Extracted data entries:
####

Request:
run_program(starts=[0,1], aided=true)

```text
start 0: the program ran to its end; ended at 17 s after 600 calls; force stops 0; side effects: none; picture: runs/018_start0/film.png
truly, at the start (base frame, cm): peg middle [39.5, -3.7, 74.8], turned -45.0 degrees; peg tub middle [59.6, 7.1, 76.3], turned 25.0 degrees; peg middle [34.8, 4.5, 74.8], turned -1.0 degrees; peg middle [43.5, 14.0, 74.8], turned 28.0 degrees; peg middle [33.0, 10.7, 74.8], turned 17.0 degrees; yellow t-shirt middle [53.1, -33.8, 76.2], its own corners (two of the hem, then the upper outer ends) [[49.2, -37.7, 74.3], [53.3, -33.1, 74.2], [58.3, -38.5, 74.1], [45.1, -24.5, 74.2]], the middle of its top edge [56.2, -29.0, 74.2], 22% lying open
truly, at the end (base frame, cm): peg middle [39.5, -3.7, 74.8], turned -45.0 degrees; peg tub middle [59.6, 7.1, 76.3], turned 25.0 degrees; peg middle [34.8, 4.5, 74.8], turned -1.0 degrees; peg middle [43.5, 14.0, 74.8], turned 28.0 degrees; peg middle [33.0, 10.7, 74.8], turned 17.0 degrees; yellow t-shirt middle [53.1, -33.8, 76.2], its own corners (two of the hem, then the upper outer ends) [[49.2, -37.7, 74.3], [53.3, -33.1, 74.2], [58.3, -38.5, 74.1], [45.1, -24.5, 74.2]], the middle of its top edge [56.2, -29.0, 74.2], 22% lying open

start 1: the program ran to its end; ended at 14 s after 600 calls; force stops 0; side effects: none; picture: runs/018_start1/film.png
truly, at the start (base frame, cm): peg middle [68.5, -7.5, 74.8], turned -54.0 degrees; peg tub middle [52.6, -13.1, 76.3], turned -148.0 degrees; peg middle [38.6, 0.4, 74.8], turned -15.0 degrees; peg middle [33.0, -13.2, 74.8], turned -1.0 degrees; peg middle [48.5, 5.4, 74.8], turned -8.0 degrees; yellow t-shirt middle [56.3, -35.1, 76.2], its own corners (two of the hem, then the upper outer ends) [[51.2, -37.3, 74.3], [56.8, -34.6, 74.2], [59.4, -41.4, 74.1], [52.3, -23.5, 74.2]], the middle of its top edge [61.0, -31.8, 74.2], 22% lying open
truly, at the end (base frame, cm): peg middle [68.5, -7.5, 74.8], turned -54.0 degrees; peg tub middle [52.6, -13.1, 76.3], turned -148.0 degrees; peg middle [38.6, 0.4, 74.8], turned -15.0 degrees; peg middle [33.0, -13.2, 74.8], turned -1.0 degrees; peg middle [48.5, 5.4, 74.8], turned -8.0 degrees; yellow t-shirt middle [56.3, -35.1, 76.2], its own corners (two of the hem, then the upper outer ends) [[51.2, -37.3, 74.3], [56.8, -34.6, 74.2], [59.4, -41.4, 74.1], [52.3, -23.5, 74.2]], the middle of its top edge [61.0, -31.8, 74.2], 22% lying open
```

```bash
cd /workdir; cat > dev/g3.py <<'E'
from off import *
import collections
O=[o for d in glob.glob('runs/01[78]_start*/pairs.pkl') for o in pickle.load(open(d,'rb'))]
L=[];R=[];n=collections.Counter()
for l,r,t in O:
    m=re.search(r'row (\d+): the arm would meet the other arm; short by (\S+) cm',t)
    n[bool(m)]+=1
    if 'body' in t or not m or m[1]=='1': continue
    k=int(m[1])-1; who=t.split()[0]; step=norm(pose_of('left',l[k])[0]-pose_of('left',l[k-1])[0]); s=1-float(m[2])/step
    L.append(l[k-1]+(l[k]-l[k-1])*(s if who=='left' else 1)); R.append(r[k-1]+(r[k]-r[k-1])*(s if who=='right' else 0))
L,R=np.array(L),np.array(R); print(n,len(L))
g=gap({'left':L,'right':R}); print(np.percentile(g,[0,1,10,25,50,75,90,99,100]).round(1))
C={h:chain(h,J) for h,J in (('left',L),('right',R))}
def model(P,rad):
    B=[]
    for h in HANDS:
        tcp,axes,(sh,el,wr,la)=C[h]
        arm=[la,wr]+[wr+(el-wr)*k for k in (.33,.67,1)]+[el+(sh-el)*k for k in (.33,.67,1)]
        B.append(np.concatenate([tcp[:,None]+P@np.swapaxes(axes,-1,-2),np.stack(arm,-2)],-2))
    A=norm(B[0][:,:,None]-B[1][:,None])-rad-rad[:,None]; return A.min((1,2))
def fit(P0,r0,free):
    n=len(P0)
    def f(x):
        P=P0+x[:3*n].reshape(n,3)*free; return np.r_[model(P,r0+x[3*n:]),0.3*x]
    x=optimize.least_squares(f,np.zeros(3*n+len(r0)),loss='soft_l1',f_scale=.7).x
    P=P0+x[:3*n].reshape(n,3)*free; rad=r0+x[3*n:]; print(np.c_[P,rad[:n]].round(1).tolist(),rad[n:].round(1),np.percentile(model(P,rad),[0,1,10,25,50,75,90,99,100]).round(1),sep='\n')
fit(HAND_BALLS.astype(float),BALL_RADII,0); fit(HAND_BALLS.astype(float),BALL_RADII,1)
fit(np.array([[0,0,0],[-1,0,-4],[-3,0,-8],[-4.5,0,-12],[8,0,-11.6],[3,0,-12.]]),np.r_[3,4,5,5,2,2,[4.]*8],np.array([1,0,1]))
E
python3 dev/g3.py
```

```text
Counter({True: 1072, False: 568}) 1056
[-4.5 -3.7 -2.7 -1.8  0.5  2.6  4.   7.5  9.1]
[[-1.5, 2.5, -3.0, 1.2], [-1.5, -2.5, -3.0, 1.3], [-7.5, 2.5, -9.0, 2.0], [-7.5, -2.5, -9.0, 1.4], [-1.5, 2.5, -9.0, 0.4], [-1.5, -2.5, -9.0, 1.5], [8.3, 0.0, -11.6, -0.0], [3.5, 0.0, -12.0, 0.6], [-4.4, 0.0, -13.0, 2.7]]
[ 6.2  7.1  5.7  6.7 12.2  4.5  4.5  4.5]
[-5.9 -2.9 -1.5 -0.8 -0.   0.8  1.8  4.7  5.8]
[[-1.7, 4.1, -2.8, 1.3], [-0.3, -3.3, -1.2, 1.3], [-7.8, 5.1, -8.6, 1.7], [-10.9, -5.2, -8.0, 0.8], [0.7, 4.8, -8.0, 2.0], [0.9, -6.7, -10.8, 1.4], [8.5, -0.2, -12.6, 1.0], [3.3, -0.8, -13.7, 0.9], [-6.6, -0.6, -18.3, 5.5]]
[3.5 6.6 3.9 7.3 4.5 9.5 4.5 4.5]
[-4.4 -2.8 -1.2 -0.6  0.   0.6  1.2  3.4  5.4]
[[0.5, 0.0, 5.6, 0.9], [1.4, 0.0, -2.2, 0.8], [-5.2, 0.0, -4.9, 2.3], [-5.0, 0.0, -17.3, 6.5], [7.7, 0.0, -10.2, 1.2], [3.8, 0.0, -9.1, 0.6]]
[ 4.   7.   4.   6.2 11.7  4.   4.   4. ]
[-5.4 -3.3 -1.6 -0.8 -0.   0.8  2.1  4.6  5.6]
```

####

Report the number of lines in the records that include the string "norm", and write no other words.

2